There are those Pan-Africanists who make a good case for a United States of Africa. Gbagbo is not one of them. His Mafiosi are battling to rid the country of Africans who differ culturally from the predominant Christian and animist traditions of the southern half of the country. Ivory Coast's economic success has come at a cost. The indispensable contribution of the Muslim northerners to that success is long overdue. Ouattara's election as president signals an acceptance of the Muslim northerners' integration in Ivorian social, political and economic life.
That is undeniably a positive change. Claims of historical inevitability are dangerous, but Sudan might set a dangerous precedent in Africa. If Gbagbo means business, it is the best chance to forestall a fate as fracturous as that of Sudan.

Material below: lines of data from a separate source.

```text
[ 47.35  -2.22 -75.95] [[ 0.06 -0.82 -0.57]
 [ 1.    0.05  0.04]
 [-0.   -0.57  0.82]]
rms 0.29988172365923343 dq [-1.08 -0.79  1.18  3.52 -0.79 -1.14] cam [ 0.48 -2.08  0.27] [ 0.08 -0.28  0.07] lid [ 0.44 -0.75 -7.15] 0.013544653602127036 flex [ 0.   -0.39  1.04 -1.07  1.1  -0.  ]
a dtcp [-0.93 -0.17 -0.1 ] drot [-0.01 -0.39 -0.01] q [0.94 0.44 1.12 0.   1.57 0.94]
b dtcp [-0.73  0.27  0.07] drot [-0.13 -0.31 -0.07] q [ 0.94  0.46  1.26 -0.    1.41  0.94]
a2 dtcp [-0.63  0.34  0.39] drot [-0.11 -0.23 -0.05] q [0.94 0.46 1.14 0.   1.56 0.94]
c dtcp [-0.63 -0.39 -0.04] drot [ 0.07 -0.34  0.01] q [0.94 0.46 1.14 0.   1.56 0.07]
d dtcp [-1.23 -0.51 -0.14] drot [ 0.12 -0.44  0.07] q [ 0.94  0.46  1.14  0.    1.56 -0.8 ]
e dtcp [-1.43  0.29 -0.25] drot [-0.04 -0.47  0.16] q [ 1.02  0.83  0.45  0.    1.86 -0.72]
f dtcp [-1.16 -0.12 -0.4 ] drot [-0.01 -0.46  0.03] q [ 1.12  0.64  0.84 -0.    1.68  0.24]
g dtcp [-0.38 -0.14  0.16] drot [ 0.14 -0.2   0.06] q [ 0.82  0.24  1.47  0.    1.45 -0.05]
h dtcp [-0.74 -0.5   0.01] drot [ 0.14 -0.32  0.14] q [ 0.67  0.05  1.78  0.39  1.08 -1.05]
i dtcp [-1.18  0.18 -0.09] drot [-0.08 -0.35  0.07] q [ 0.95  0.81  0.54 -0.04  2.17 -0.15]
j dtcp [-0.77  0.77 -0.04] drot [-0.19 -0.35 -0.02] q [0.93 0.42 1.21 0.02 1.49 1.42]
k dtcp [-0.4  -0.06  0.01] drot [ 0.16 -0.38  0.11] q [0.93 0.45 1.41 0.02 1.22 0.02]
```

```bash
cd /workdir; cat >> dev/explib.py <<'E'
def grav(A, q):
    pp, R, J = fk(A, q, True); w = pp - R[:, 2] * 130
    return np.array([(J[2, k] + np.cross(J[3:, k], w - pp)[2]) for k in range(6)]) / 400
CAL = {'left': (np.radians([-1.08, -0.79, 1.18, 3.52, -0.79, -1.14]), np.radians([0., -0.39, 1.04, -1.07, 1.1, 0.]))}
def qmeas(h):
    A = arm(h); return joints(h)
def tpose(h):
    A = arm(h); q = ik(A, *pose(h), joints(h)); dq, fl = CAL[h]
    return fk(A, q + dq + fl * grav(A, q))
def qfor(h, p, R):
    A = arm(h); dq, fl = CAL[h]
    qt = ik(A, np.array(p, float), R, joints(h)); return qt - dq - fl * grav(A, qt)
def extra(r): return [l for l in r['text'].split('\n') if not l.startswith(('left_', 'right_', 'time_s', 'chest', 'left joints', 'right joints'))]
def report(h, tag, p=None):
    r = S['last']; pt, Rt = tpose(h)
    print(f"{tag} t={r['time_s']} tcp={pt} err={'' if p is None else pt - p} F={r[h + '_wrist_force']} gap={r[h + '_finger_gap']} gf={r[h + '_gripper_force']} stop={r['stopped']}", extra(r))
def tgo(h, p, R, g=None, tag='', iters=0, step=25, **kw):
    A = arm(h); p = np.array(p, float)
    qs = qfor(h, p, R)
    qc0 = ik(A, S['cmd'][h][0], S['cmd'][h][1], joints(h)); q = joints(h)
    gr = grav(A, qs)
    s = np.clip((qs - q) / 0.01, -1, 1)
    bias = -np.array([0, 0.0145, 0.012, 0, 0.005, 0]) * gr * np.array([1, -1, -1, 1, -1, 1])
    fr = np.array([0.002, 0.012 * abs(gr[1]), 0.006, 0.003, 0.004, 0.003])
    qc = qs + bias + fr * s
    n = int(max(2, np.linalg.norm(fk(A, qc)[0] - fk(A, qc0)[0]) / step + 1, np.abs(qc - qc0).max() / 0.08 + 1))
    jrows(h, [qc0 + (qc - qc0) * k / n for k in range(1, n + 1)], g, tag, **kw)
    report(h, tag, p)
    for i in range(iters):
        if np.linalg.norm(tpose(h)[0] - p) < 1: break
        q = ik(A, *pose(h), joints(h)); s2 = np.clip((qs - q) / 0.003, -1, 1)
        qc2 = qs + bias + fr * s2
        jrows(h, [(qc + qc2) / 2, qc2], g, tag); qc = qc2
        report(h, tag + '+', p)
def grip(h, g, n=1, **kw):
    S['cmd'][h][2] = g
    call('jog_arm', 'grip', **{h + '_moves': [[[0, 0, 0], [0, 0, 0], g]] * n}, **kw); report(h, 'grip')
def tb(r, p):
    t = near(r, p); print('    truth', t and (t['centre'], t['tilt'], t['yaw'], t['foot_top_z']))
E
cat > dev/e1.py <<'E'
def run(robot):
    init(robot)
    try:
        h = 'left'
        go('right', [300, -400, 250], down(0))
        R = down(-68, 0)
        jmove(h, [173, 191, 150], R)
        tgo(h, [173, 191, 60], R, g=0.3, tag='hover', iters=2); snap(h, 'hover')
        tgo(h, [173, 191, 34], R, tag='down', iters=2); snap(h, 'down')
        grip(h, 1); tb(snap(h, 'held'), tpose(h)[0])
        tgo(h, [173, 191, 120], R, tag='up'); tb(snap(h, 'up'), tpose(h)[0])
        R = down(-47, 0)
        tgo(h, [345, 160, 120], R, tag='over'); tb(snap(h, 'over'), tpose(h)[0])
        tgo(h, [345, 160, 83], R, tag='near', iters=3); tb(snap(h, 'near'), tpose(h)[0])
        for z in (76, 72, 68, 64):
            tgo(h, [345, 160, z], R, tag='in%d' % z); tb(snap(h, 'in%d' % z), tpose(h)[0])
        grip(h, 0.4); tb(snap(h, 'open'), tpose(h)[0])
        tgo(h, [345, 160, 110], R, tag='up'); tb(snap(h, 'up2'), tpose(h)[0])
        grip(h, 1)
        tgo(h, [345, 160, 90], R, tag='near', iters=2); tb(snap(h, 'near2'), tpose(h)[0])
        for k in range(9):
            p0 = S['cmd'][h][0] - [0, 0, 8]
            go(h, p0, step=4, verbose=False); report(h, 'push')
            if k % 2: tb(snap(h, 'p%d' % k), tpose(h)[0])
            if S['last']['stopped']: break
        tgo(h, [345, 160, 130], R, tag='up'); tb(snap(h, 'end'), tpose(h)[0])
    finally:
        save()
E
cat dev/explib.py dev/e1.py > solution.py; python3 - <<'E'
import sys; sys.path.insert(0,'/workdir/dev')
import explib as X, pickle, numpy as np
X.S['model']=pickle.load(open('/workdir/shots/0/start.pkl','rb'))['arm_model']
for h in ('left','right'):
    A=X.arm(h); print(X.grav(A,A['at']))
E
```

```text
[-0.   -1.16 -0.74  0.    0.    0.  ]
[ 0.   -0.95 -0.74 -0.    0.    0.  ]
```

There are paradoxes to the Ivorian economic boom. Tribalism has reared its ugly head as the gap between the haves and the have-nots widens. This is despite a dramatic fall in poverty.
Who knows where history is headed? We hope that Ivory Coast will remain a united, democratic country. Ivorians will have to work especially hard at maintaining unity. As things now stand, the country is on a verge of disintegration. This is due to ambitious army generals in a chaotic political system.
International outrage at Gbagbo's intransigence may backfire. But a true Pan-Africanist spirit might just be the only antidote for the hardened attitudes of the Ivorian powers that be.